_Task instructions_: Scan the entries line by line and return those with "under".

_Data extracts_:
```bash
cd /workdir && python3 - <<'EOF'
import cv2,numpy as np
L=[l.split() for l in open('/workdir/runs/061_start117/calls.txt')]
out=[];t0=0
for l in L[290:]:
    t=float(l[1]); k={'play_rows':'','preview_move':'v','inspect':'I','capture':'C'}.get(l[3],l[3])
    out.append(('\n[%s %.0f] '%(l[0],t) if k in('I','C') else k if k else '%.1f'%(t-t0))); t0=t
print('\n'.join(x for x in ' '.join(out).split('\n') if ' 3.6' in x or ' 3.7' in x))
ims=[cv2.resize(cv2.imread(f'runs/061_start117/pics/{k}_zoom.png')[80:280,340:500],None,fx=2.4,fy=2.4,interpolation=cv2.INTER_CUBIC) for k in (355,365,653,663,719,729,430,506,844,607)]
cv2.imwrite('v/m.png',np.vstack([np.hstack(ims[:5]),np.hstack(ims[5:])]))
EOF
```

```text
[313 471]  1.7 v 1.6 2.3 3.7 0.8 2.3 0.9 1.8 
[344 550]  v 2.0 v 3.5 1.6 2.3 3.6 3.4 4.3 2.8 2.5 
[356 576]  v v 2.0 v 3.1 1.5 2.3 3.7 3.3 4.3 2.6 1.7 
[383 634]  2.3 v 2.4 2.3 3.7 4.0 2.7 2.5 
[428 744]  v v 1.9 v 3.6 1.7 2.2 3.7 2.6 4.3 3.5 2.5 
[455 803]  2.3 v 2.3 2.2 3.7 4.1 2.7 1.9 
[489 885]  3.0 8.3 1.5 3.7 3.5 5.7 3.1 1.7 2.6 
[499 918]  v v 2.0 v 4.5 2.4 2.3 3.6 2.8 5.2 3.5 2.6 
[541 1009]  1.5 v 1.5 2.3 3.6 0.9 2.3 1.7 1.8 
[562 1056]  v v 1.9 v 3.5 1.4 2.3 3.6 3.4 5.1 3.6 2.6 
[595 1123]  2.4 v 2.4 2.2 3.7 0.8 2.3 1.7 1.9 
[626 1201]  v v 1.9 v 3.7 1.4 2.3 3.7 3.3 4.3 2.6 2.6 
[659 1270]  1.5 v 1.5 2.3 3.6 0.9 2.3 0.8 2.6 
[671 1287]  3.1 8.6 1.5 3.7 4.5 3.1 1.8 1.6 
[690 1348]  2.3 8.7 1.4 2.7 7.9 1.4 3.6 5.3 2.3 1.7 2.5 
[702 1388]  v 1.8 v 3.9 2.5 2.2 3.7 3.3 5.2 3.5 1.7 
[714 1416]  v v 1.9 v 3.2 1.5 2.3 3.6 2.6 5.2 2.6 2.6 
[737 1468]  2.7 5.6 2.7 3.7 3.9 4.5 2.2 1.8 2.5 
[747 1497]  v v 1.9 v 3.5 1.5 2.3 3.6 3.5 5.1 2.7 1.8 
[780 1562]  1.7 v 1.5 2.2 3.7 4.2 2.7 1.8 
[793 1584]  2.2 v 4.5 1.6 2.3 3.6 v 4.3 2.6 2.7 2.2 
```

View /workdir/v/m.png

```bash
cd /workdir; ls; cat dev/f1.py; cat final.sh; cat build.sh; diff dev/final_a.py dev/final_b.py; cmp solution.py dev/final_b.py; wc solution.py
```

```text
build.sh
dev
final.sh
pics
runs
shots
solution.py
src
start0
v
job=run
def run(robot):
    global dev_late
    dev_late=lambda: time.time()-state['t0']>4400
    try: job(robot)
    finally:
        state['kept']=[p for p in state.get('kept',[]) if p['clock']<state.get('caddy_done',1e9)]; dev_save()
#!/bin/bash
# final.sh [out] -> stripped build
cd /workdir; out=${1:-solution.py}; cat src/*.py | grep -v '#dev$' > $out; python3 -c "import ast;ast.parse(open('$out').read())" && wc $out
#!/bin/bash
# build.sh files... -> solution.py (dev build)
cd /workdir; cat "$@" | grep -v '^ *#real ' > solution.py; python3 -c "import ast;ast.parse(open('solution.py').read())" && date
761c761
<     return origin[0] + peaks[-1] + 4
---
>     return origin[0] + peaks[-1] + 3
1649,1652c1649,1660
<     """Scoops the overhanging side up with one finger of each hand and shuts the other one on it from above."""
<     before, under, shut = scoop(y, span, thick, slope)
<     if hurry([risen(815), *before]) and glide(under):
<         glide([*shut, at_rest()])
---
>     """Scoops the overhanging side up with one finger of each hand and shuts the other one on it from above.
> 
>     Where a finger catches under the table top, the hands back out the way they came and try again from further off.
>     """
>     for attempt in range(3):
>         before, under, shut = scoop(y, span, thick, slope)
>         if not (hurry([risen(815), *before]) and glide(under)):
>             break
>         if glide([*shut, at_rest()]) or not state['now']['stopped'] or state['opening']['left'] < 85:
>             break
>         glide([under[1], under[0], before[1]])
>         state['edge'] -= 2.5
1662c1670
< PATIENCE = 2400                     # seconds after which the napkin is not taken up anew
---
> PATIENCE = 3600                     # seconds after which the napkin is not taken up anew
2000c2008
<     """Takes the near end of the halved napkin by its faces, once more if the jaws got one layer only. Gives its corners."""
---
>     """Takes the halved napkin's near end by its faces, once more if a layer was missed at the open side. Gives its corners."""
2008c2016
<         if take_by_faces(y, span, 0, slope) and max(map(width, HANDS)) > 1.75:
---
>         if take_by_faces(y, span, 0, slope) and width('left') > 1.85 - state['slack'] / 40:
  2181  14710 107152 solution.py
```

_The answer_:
<     before, under, shut = scoop(y, span, thick, slope)
<     if hurry([risen(815), *before]) and glide(under):
>     Where a finger catches under the table top, the hands back out the way they came and try again from further off.
>         before, under, shut = scoop(y, span, thick, slope)
>         if not (hurry([risen(815), *before]) and glide(under)):
>         glide([under[1], under[0], before[1]])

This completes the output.